J’avais depuis longtemps envie de lire Beloved ! J’avais lu L’œil le plus bleu de Toni Morrison, un premier roman frappant aux thèmes difficiles. Beloved a été mille fois récompensé, et son résumé qui fleure le fantastique m’avait donné envie de découvrir plus en avant l’œuvre de l’autrice.

Synopsis de Beloved

Vers 1870, aux États-Unis, près de Cincinnati dans l’Ohio, le petit bourg de Bluestone Road, dresse ses fébriles demeures.

L’histoire des lieux se lie au fleuve qui marquait jadis pour les esclaves en fuite la frontière où commençait la liberté. Dans l’une des maisons, quelques phénomènes étranges bouleversent la tranquillité locale : les meubles volent et les miroirs se brisent, tandis que des biscuits secs écrasés s’alignent contre une porte, des gâteaux sortent du four avec l’empreinte inquiétante d’une petite main de bébé.

Sethe, la maîtresse de maison est une ancienne esclave. Dix-huit ans auparavant, dans un acte de violence et d’amour maternel, elle a égorgé son enfant pour lui épargner d’être asservi. Depuis, Sethe et ses autres enfants n’ont jamais cessé d’être hantés par la petite fille.

L’arrivée d’une inconnue, Beloved, va donner à cette mère hors-la-loi, rongée par le spectre d’un infanticide tragique, l’occasion d’exorciser son passé.

Un lecture d’une grande dureté mais déchirante

Toni Morrison a un talent immense

Dans un premier temps, je vous déconseille ce roman si vous êtes dans une période de fragilité. Toni Morrison n’est pas le genre d’autrice qui ménage ses lecteurs, au contraire. Elle reprend ici les thèmes qui font les fondement de son œuvre : racisme, violence, cruauté, esclavage… L’autrice a une manière très viscérale et directe dans son écriture qui nous plonge immédiatement dans ce monde qui ne semble plongé que dans le désespoir et le sang. Si Sethe a échappé physiquement à l’esclavage avec ses enfants, elle continue à être hanté par ce passé tenace dont l’ampleur de la cruauté ne se révèle qu’au fil des pages.
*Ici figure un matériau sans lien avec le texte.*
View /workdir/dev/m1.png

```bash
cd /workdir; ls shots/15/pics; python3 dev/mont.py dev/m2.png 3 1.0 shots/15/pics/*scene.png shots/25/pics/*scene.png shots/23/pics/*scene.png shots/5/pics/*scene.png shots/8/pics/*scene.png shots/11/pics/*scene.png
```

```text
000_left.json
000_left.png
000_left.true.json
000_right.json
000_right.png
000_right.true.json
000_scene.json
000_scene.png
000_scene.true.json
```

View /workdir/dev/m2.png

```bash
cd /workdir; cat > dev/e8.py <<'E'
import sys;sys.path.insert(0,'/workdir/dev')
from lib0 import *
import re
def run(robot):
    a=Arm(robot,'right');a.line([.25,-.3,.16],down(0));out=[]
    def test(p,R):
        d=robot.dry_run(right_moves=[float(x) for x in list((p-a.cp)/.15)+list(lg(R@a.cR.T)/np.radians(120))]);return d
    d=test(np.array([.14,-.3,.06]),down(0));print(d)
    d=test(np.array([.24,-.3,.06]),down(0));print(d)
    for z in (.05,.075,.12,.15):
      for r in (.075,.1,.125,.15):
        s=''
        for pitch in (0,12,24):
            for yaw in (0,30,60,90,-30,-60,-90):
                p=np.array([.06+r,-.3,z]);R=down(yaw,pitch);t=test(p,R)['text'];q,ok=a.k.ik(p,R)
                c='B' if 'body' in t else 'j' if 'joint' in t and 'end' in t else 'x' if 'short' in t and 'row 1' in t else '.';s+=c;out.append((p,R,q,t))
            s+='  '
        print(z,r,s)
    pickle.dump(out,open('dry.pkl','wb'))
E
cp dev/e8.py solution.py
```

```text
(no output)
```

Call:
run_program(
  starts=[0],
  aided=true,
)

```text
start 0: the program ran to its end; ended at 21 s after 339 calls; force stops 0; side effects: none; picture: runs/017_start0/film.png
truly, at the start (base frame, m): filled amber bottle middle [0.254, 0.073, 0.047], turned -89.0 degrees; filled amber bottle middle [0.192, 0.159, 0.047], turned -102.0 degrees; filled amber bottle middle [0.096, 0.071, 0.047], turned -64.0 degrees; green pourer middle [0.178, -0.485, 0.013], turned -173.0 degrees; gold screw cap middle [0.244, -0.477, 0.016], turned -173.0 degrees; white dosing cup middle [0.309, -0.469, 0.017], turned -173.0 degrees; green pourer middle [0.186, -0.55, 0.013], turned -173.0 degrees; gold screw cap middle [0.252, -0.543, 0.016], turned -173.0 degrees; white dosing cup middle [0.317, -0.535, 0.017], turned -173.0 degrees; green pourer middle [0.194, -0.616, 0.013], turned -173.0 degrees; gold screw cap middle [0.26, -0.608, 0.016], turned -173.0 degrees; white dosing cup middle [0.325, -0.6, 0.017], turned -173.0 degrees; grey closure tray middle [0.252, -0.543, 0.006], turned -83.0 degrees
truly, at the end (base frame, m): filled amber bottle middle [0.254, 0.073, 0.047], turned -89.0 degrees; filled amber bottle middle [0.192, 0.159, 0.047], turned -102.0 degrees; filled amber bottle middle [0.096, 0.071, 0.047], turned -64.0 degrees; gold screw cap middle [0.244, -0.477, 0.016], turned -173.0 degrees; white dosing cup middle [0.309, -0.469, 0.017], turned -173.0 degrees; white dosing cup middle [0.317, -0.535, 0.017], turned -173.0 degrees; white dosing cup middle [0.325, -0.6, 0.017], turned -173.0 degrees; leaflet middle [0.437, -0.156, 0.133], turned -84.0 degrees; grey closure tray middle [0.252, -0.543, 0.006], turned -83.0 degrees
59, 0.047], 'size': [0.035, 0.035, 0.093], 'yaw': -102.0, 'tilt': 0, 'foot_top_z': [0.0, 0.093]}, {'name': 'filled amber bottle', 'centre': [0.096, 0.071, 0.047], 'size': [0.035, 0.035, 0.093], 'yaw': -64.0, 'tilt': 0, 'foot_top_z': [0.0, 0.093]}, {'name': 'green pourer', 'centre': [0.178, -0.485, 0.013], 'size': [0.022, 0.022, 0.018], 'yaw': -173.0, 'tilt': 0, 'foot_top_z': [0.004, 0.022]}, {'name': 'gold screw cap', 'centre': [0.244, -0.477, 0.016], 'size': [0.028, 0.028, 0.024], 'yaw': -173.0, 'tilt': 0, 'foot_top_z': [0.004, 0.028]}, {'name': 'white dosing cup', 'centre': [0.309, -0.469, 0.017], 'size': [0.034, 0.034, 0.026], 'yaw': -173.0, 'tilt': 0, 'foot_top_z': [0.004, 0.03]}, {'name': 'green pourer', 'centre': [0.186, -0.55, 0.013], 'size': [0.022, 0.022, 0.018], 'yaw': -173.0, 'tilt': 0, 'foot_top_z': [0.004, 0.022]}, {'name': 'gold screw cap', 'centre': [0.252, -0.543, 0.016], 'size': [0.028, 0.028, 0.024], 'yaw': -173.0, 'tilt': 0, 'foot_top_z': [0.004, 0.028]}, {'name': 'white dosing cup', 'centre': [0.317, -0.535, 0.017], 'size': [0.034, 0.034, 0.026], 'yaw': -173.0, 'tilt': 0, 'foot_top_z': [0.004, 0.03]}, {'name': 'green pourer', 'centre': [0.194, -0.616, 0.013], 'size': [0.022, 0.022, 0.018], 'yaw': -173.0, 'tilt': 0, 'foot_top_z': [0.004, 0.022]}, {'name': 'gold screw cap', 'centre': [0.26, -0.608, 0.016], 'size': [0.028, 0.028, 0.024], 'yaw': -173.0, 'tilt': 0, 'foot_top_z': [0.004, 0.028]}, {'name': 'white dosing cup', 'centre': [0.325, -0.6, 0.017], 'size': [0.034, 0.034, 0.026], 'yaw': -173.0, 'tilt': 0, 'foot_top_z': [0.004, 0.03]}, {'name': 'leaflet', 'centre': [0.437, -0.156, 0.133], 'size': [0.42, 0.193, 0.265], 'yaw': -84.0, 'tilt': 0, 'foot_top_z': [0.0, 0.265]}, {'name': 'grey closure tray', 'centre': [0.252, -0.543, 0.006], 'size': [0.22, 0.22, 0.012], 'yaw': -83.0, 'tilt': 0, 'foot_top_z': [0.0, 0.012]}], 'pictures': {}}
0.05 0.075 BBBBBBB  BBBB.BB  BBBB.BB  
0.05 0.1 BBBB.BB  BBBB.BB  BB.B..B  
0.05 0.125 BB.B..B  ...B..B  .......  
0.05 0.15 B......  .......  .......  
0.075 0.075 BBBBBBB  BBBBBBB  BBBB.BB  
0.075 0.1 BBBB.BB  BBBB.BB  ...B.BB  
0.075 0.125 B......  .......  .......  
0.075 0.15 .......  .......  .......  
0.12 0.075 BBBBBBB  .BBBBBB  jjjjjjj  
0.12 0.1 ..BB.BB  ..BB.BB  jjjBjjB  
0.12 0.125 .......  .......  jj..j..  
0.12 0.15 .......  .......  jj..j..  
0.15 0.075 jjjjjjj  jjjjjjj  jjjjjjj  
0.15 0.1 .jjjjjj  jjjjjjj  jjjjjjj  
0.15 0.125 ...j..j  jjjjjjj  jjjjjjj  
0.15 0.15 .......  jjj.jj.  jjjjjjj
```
L’autrice a une plume précise, qui allie poésie, richesse et cruauté avec une grande élégance et une grande dureté. Elle nous immerge totalement dans un contexte historique spécifique : un XIXe siècle marqué par la violence de l’esclavage, où les noirs asservis tentent de fuir vers les états libres en tentant d’échapper aux chasseurs d’esclaves.

Un roman exigeant de par sa narration

En effet, Toni Morrison ne facilite pas la lecture. Elle choisit une construction complexe, par analepses, c’est-à-dire retours dans le passé, qui implique que nous n’ayons pas toutes les clés des événements. Les personnages font donc souvent des références à leur passé sans détailler leur contexte, ce nous laisse avec beaucoup de questions. Ils évoqueront un point saillant qui est responsable de leur traumatisme, une idée obsessionnelle qui, hors contexte, ne semble pas rationnelle.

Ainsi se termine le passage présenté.